Hiding behind her sunglasses, the lady asks her to wait a bit while she hands the other flowers to the other girls who are with her – a bit younger. I feel restrained to take a picture of them, as they bow to lay the flowers down.

On the beach nearby, not many people are around... on a Saturday, perhaps a dozen or two. A few feet above them, others are standing with heads hanged low, in mourning.  

Mere 216 hours ago, at mid-day, the picture may have been the same. Without the grief. A meeting place for life and death, for sadness and joy, for tourists and mourners now this Promenade des Anglais...

For me as a tourist and without flowers, entrance to the very area of the tragedy seems restricted. Not by rules of any kind, one just gets the feeling. Let this be for those touched the most.

Standing at the fence, how clear it becomes in my mind that never have I stood as near to any place of death. Right here, perhaps, there stood someone of the 84 who perished, or of the j202 who were left injured.

While many are the merry visitors around, from abroad and unable to relate, these eyes of mine do well up with tears just though I know what I was coming to see.

It feels so bad and so heavy to be here, almost physically so. Despite the thought I ought to be so grateful, obviously, that on my way to the theatre festival in Avignon I opted to take the flight via Paris, the idea to stop for a little while in Nice thus discarded...

With all the questions in my mind while on my way to this place – how well has Nice been restored in just nine days? What are the feelings in the people? How does one come out of this? The French intelligence chief warned about a civil war, how likely do you think it to be? And so on and so forth. I never asked them. I was not able to utter a word.

Here, on the Promenade des Anglais, silence fits best.  

Around this place, patrols fully armed seem a sight rather familiar. In my fife hours, I saw four such walking two by two.
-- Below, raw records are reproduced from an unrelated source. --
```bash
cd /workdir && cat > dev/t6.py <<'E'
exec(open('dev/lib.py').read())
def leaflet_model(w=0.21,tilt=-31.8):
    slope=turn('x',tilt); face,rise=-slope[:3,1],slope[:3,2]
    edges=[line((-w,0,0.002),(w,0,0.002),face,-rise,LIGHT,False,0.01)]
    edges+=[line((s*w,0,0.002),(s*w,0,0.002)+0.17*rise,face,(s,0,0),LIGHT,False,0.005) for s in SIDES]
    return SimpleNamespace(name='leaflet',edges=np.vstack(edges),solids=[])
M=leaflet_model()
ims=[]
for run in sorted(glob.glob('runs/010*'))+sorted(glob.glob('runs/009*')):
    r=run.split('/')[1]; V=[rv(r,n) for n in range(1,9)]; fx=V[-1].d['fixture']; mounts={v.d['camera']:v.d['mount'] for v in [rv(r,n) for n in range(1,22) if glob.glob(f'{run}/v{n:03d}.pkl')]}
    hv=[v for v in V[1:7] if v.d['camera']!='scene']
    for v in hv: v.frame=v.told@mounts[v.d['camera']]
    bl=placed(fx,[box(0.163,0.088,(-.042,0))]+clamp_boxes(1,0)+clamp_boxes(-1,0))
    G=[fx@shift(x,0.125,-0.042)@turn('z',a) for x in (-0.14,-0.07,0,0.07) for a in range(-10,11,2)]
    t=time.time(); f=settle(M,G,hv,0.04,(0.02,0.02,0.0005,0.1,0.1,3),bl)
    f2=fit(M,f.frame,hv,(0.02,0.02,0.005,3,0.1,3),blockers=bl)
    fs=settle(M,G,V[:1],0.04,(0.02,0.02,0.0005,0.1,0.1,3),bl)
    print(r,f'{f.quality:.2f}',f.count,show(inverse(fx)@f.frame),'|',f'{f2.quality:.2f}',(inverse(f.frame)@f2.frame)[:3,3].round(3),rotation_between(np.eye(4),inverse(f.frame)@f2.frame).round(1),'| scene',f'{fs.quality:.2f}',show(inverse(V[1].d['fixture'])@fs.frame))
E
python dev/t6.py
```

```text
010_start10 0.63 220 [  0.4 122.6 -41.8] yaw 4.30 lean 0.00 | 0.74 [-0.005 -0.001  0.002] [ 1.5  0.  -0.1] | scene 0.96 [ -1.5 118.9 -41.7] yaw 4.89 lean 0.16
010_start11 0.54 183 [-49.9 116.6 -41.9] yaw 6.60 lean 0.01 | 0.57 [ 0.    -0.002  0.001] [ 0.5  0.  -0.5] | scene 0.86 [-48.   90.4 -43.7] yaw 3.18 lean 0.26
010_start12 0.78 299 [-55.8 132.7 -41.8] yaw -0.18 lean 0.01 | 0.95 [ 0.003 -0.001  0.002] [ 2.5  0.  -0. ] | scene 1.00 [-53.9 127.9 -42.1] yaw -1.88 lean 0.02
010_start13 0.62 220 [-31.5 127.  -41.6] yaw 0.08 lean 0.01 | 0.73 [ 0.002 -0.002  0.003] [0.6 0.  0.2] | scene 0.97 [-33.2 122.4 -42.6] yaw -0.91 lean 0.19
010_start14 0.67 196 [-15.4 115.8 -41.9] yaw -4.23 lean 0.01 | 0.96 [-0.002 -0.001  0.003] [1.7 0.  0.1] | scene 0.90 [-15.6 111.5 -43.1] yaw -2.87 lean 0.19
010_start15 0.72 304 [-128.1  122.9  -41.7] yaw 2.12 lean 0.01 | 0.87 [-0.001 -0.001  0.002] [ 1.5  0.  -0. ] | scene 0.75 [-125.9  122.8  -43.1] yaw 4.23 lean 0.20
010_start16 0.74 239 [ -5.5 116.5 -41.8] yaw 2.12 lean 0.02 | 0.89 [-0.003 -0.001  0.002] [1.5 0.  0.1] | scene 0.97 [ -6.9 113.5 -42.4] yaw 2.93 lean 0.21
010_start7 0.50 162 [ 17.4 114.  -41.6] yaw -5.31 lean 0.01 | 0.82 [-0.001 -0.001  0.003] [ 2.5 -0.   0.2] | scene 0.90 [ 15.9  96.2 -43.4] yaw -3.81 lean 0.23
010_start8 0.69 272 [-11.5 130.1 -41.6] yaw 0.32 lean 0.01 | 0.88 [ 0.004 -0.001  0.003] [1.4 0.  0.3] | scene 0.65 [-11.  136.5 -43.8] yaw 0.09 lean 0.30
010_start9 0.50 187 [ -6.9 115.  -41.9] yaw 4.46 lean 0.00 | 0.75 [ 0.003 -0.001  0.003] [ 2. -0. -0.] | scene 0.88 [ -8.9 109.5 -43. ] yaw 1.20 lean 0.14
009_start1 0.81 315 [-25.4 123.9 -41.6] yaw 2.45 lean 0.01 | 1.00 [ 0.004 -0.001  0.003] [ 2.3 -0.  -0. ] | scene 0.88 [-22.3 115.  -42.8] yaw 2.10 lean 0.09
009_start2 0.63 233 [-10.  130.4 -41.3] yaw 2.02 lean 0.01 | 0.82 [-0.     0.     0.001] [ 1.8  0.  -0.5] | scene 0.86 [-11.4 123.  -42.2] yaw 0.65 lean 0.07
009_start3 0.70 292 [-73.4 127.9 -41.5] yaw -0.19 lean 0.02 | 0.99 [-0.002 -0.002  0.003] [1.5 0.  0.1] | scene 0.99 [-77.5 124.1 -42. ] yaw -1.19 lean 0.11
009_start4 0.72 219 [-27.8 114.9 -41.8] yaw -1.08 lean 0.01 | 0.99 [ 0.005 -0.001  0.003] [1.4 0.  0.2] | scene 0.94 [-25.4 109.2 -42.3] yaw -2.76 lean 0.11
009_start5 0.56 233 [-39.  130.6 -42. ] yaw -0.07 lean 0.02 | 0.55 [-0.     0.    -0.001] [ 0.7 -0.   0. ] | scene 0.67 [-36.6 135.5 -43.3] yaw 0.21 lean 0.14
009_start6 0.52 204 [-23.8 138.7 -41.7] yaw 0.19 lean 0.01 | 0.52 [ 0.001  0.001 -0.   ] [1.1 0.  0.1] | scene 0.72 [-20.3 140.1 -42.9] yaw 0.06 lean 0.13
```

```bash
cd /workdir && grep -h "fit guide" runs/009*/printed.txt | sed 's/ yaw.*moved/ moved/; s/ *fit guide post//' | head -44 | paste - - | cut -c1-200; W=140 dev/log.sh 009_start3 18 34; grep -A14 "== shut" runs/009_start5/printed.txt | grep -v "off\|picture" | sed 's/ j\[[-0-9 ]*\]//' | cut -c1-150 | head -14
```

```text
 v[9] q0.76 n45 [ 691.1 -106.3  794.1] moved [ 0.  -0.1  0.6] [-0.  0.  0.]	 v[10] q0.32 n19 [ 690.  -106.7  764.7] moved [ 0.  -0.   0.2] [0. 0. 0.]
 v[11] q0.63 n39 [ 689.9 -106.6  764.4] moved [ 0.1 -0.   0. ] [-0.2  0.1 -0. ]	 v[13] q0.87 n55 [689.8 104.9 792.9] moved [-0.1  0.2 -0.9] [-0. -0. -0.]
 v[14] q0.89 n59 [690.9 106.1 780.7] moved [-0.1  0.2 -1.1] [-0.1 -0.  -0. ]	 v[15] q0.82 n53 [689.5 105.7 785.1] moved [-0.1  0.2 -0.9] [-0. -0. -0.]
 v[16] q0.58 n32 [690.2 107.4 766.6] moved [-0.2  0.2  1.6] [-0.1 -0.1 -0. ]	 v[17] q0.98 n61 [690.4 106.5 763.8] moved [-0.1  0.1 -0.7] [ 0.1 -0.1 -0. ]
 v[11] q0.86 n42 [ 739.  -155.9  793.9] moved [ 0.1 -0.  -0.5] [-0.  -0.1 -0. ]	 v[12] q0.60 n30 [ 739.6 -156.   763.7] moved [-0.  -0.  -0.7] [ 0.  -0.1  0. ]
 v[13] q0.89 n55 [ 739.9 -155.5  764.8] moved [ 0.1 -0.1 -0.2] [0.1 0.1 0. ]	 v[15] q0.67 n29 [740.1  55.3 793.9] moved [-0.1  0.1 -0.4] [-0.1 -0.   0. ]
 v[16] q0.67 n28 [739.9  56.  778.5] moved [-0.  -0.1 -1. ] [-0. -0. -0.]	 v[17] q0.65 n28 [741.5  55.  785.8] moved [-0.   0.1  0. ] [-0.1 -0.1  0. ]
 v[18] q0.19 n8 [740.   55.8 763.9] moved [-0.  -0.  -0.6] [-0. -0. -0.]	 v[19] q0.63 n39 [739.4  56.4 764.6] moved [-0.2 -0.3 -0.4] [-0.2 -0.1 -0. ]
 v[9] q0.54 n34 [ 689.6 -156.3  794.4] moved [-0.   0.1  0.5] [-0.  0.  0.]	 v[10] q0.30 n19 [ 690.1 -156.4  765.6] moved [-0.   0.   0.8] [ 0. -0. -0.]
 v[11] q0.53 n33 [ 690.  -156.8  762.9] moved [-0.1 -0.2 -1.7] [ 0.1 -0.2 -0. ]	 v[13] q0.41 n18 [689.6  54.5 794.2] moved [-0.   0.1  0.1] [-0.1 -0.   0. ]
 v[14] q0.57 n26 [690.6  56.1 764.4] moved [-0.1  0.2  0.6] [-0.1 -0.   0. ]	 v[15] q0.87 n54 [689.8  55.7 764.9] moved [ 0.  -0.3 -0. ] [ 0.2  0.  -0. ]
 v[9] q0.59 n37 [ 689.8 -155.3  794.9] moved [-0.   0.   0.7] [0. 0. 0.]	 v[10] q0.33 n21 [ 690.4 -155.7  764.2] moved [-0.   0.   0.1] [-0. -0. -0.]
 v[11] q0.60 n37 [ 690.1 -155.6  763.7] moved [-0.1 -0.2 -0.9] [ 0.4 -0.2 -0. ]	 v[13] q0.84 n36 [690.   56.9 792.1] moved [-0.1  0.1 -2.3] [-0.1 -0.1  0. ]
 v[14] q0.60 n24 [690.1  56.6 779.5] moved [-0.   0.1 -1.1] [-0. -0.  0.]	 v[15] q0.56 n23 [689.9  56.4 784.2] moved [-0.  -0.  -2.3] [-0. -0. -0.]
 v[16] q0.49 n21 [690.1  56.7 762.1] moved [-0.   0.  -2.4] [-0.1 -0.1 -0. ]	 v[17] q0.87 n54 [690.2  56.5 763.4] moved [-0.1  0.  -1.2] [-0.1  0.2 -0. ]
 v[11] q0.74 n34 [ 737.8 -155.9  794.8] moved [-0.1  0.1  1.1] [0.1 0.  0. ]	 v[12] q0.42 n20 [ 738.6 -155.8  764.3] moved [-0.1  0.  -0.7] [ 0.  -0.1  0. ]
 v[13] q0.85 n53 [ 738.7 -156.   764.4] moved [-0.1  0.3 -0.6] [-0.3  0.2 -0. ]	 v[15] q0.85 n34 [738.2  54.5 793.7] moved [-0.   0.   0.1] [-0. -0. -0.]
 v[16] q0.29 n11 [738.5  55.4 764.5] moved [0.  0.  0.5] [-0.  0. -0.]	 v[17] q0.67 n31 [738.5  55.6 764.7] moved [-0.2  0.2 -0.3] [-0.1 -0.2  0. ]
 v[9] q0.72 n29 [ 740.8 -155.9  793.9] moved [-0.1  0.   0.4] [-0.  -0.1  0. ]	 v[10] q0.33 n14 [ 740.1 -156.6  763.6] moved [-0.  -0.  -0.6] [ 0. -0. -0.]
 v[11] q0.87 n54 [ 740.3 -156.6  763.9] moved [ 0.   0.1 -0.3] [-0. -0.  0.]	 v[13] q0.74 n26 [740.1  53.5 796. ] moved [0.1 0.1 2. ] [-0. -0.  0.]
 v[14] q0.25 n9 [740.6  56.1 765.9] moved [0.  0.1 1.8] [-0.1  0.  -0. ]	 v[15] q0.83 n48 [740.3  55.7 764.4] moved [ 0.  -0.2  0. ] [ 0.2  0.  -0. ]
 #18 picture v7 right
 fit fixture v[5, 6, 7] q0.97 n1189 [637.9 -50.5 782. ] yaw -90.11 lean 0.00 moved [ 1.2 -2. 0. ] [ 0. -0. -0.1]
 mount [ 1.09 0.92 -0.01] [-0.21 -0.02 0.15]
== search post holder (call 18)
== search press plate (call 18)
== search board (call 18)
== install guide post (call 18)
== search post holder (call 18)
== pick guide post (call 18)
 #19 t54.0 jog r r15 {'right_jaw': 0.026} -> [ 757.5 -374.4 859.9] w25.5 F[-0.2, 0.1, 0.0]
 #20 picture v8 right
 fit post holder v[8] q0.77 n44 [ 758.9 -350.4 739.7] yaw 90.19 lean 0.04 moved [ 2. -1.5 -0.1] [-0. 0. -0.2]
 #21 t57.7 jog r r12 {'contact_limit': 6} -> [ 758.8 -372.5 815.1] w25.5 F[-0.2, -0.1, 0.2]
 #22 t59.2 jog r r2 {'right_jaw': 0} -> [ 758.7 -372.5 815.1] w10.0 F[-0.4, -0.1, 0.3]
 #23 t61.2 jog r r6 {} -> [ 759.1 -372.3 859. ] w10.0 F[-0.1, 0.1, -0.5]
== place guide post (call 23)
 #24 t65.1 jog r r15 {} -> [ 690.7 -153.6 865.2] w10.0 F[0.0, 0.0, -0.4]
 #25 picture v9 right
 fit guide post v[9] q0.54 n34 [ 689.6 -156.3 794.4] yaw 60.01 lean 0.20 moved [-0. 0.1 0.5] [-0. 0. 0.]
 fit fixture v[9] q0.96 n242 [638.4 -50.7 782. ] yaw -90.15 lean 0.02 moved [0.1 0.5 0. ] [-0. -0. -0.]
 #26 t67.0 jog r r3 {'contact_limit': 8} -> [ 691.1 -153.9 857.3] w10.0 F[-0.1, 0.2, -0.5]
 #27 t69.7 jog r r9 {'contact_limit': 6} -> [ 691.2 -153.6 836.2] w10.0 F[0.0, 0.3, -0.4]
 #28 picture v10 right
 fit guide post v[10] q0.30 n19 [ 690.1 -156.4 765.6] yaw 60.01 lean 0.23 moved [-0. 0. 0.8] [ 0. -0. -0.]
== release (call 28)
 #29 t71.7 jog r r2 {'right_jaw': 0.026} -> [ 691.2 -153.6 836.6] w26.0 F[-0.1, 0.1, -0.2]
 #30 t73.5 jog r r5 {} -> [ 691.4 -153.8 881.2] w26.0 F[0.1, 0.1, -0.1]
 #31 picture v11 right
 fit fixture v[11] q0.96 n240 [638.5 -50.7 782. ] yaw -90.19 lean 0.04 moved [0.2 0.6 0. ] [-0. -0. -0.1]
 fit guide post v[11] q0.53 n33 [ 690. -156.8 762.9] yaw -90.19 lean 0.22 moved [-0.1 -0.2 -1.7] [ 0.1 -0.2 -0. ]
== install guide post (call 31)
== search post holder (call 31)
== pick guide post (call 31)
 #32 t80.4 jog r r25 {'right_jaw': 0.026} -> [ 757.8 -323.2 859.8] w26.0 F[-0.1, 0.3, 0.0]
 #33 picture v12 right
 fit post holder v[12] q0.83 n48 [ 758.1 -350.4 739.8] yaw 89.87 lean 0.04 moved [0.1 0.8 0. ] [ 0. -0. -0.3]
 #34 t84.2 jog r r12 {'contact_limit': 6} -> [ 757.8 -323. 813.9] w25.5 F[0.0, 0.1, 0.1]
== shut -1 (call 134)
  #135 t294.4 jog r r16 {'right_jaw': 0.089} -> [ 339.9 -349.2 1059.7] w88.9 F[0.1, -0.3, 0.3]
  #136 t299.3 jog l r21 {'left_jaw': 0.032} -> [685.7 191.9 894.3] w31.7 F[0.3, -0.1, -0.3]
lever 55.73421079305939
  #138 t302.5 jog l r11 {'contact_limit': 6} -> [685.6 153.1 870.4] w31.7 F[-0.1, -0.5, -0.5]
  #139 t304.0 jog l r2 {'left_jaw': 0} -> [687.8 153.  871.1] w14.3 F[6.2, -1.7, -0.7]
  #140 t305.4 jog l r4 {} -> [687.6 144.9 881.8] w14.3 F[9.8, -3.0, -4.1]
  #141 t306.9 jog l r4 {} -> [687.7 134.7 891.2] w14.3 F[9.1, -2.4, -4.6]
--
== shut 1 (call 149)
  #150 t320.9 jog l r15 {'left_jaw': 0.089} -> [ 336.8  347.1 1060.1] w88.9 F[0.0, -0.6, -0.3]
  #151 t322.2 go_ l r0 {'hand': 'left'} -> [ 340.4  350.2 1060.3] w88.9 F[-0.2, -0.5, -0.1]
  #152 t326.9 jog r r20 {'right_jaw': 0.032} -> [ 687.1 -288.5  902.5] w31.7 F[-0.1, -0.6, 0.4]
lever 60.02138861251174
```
Always, a younger lad with this other obviously seasoned guy, tattoos speaking of many a mission.

A «new normal» in the shops and stores: one will have to show her purse and bags while near the Nicetoile department store, a security guard stands amid this pile of plastic bottles confiscated. At H&M, a Moslem lady has her baby carriage searched.

Headed to eat, I run into three black and white photographs, in A4 format, of the perished Estonian Rickard Kruusberg. Not about to dine after that.

What is it with this world of ours? How do we stop this? Back at the sea, it gets a little easier on the mind, somehow. A bigger wave comes around to splash me a little as I step into the water. Makes me smile.

The soothing effect of the sea. No wonder they come here... just to sit, and to be.